(aus “Das Monster von Frankenstein” Nr. 5, Mai 1974, Williams-Verlag)
Im hinteren Heftteil enthält dieser Comic den Nachdruck von Al Lusters „Don’t Ever Gyp A Gypsy“ aus MYSTERY TALES Nr. 14 vom August 1953, Atlas Comics.
Ein Gangsterpärchen überfällt eine Wahrsagerin. Die jedoch verfügt über Unsterblichkeit, die sie zu verkaufen bereit ist. Ein Handel wird gemacht, ein Zaubertrank angerührt und verabreicht – doch es kommt zu Komplikationen…
Willkommen zum Schluss unserer zweiten „Deutschen Wochen“ und (neben „Sie warten im Kerker”) einer weiteren Geschichte, die von der Bundesprüfstelle für jugendgefährdende Schriften indiziert wurde. Weshalb? Tja, Herrschaften, Volksverhetzung.
Denn die Wahrsagerin wird als „Zigeunerin“ dargestellt.
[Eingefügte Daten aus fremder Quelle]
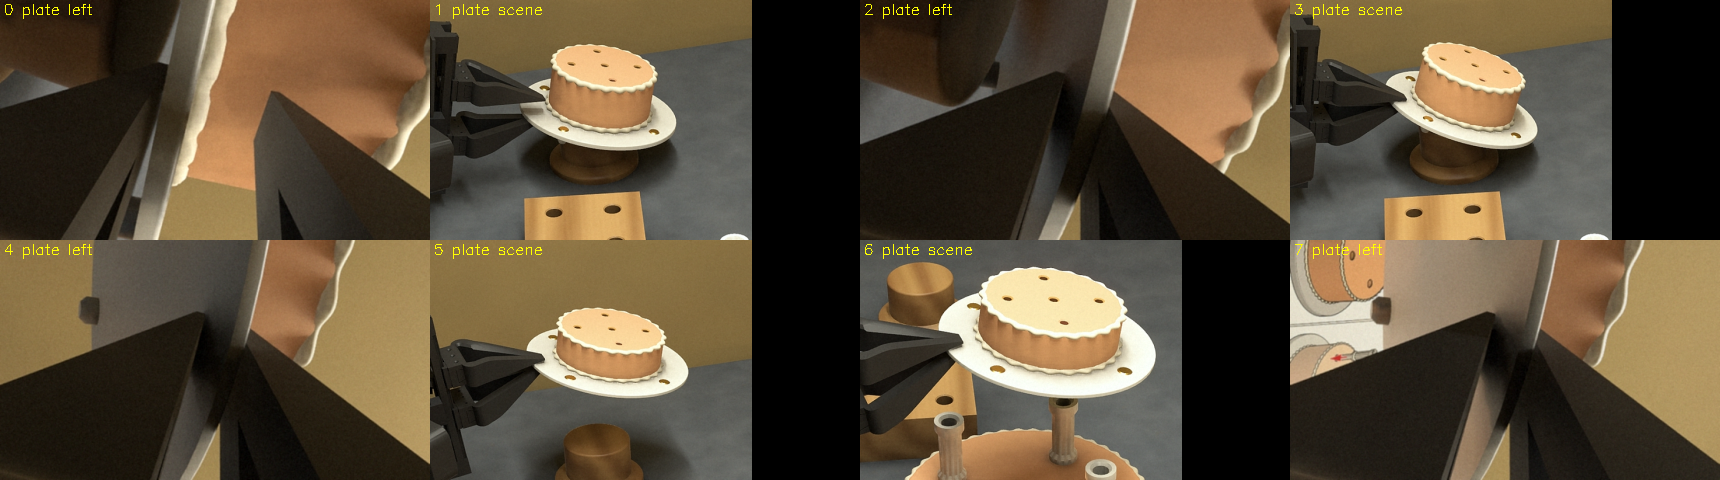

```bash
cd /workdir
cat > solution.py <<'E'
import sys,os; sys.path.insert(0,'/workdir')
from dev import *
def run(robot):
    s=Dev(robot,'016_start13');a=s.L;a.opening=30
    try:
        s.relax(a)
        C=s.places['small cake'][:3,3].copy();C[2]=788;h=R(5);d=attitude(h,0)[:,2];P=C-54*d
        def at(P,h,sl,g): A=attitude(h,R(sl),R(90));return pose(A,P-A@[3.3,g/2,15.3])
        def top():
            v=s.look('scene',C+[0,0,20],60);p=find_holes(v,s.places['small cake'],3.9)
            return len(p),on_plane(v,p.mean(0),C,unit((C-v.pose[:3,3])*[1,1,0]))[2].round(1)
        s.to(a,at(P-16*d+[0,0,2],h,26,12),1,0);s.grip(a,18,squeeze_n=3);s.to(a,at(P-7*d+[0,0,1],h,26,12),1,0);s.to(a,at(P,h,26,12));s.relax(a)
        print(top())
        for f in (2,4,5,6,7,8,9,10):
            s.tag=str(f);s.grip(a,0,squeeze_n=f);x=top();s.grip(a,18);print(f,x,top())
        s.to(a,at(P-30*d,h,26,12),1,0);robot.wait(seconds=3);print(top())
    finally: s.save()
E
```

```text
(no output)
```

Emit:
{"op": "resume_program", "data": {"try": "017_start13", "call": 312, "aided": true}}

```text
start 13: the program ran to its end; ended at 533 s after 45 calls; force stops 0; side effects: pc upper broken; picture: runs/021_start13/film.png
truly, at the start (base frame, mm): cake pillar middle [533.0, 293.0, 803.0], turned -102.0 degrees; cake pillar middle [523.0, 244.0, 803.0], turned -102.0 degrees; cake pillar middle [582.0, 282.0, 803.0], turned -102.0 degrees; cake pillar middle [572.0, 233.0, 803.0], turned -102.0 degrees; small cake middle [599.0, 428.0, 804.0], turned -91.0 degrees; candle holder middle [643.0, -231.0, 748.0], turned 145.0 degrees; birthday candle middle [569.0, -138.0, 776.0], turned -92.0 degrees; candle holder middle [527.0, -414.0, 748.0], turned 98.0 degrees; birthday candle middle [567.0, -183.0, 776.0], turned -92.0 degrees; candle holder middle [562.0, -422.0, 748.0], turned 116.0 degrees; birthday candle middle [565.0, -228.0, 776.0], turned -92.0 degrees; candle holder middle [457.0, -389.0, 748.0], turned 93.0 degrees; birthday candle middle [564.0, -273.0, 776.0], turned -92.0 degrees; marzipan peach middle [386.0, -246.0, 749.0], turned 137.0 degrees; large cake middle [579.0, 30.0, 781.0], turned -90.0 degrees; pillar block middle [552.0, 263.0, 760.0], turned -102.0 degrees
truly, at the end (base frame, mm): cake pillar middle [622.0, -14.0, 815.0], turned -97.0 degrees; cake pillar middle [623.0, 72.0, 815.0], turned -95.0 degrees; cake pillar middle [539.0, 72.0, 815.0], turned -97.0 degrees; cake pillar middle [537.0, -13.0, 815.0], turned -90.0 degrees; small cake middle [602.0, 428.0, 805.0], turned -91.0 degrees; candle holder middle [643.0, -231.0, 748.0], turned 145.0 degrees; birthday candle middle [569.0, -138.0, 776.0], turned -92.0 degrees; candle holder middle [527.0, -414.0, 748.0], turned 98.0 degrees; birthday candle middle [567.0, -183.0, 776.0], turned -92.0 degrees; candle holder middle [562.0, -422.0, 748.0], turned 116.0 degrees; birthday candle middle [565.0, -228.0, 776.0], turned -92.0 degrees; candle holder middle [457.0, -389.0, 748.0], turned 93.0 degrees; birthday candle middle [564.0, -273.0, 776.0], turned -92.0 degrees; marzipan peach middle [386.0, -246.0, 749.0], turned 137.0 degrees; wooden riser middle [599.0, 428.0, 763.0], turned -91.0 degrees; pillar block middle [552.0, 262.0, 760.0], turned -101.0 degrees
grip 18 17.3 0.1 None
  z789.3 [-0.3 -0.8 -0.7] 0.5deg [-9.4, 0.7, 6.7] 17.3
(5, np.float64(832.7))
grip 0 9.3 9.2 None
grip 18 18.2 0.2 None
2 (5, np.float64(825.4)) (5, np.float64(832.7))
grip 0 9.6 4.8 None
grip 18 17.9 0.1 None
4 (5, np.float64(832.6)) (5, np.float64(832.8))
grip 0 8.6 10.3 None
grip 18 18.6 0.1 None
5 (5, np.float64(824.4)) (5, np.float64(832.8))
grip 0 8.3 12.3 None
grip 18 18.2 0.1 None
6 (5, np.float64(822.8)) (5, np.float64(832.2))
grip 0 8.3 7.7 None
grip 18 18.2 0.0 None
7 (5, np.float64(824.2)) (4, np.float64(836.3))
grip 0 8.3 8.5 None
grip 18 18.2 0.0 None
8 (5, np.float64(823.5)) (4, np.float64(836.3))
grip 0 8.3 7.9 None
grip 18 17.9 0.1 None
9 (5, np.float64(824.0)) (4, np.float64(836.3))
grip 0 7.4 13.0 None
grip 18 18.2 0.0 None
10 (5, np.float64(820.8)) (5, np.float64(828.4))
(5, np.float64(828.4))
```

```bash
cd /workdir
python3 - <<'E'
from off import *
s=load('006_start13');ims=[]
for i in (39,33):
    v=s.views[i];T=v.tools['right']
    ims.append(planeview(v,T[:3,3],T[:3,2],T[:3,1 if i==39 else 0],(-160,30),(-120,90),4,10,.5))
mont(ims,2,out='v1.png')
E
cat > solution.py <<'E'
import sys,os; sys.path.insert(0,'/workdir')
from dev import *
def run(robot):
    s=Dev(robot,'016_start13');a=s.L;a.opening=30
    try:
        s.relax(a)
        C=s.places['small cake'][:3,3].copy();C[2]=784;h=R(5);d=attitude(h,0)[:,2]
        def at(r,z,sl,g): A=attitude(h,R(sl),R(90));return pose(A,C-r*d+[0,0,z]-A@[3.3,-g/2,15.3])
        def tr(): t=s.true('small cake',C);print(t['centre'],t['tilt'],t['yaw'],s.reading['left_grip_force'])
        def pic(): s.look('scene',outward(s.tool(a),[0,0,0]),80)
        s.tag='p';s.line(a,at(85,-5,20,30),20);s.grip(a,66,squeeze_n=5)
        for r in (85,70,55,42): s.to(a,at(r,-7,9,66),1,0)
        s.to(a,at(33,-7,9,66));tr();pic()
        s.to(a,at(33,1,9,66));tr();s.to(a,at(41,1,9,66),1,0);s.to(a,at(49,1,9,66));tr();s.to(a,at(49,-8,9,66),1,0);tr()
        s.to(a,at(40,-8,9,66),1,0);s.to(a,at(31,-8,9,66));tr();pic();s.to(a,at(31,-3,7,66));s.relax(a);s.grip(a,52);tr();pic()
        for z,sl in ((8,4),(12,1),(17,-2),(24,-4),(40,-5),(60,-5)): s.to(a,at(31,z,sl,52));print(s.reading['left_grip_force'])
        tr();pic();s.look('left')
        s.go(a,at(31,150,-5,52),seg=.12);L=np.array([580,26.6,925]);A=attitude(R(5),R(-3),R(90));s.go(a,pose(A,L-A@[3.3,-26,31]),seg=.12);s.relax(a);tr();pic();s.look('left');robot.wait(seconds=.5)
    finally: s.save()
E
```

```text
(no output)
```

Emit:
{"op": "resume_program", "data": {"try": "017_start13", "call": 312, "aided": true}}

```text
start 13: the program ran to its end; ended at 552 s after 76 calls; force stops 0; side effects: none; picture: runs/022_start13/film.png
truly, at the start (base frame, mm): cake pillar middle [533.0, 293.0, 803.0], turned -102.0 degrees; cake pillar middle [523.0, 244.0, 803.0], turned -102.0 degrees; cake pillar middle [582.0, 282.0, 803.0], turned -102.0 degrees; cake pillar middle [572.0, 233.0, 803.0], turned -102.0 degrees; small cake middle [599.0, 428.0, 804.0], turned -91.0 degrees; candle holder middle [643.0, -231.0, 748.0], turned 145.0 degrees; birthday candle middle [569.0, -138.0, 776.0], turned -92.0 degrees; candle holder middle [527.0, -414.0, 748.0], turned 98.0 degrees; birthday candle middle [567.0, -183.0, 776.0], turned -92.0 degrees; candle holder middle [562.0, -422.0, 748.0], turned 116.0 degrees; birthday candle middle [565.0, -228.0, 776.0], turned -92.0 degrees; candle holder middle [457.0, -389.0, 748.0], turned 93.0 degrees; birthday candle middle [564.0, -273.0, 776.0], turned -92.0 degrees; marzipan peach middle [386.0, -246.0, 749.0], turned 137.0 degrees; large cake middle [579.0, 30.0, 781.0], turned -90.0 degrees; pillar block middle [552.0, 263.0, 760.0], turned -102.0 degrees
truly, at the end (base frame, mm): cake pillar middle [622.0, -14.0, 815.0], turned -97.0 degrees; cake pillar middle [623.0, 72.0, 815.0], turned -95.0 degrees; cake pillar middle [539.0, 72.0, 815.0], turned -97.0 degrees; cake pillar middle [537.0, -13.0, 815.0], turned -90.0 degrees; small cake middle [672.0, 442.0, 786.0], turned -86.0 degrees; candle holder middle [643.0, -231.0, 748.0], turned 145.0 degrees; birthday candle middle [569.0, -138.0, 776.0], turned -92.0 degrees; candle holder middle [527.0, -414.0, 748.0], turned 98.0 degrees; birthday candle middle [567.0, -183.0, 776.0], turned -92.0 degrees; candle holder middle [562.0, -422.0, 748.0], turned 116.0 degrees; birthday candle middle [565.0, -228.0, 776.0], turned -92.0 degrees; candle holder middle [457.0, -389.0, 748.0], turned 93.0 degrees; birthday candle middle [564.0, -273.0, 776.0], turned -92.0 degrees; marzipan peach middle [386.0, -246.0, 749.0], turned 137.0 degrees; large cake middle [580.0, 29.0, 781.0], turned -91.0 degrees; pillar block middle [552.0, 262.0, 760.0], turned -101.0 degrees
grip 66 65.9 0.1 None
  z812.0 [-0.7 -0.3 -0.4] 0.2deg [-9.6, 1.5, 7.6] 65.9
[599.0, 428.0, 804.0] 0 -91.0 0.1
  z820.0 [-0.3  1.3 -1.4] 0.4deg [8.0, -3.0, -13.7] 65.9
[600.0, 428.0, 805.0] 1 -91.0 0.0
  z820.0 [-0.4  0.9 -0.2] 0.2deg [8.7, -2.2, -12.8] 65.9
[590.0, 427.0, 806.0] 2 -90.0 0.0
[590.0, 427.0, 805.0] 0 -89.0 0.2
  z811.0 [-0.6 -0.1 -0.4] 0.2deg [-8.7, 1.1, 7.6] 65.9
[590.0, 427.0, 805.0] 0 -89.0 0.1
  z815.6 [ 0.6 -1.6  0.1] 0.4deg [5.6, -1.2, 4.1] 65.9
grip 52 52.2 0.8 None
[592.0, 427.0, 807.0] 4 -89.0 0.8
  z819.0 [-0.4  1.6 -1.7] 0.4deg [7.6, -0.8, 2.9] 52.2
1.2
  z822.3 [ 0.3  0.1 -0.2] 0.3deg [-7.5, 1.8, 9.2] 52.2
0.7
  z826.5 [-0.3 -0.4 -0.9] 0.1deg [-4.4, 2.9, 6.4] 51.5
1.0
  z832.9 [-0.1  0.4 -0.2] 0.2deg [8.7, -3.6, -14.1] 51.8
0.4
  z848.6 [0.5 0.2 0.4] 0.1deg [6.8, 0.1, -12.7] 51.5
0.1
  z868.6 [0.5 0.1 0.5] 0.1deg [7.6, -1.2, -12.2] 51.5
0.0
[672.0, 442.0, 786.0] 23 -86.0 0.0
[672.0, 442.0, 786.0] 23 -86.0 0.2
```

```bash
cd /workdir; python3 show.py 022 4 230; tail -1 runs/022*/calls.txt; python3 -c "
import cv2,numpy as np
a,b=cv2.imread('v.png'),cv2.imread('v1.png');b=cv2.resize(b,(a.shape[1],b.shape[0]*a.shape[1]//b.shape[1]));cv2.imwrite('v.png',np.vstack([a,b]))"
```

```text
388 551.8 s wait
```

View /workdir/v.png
Und zwar noch obendrauf als eine „vor Hässlichkeit strotzende“ (alle Zitate hier und im Folgenden von der BPS).
„Diese Negativzeichnung der Zigeunerin in Verbindung mit dem Merkspruch ‚Achtung, Zigeuner haben den bösen Blick!‘ (S. 22) stellt eine Diskriminierung der Volksgruppe der Zigeuner dar und stachelt damit zum Rassenhass auf“.
Was meinen Sie, liebe Leser?
Also, ich find die Geschichte toll. Dichter und irrer kann man eine Gruselmär nicht erzählen. Muss wohl ein irrer Dichter gewesen sein.
Alle drei Figuren sind überzeichnete Abziehbilder, die Gewalt explodiert äußerst plakativ, es geht nur um Geld, ist doch herrlich!
Ich hab da auch nix Fremdenfeindliches drin gesehen. Es ist die Standard-Comic-Hexe. Die sieht immer so aus. Über den Migrationshintergund dieser Schaustellerin habe ich mir keine Gedanken gemacht.
Zur Entstehungszeit von „Don’t Ever Gyp A Gypsy“ herrschte in den USA noch Rassentrennung zwischen Schwarzen und Weißen! Heute ist man zu Recht so sensibel, sämtliche „Zigeuner“-Bezüge tilgen zu wollen.
Einerseits beruhigend, dass die Bundesprüfstelle schon 1974 den Finger auf die Unkorrektheiten legt. Gewarnt durch die Untaten der Nazi-Zeit will man aufkommender Fremdenfeindlichkeit einen Riegel vorschieben. Absolut daneben ist die Textblase „Achtung, Zigeuner haben den bösen Blick“. Keine Frage.
Andererseits bestürzend, dass die Behörde völlig verpeilt, dass diese Parabel nicht im Mindesten realistisch sein will. Denn neben der Aufstachelung zum Rassenhass stapelt die BPS noch weitere Vorwürfe auf: „Der jugendgefährdende Charakter dieser Mord-Story liegt nicht nur in dem fast beiläufigen Rauben und Morden des Slade, sondern in der sozial-ethischen Begriffsverwirrung, die der Moral dieser Geschichte zugrunde liegt. Die Strafe ereilt den Verbrecher nicht etwa wegen seiner Greueltaten (Rauben und Morden), sondern weil seine Freundin die Zigeunerin um die Hälfte des Geldes betrogen hat. Diese Moral verkehrt alle Werte von Menschlichkeit und Gerechtigkeit ins Gegenteil“.
Hör ich da Kanonen, die auf Spatzen schießen? Hat da der Kanonier über dem Geknalle nicht den Schuss gehört? Meint: die Pointe nicht verstanden? Die lautet nämlich: Halbes Geld = halbe Unsterblichkeit = Leben als Skelett.
Die hier dargestellte Welt verkehrt nicht moralische Werte ins Gegenteil, sondern hat diese nie besessen. „Begaunere keinen Zigeuner!“ ist das spinnerte Konstrukt einer Gangsterfantasie. Kein Leser wird erwägen, sich zu verhalten wie einer der drei Charaktere. Halt: Streiche „Charaktere“, ersetze durch „Knallchargen“.
Fazit: Nicht alle Menschen sind ironiefähig. “Das Monster von Frankenstein” Nr. 5 kam auf den Index und durfte 30 Jahre lang nicht weiter verkauft, nachgedruckt oder sonstwie veröffentlicht werden.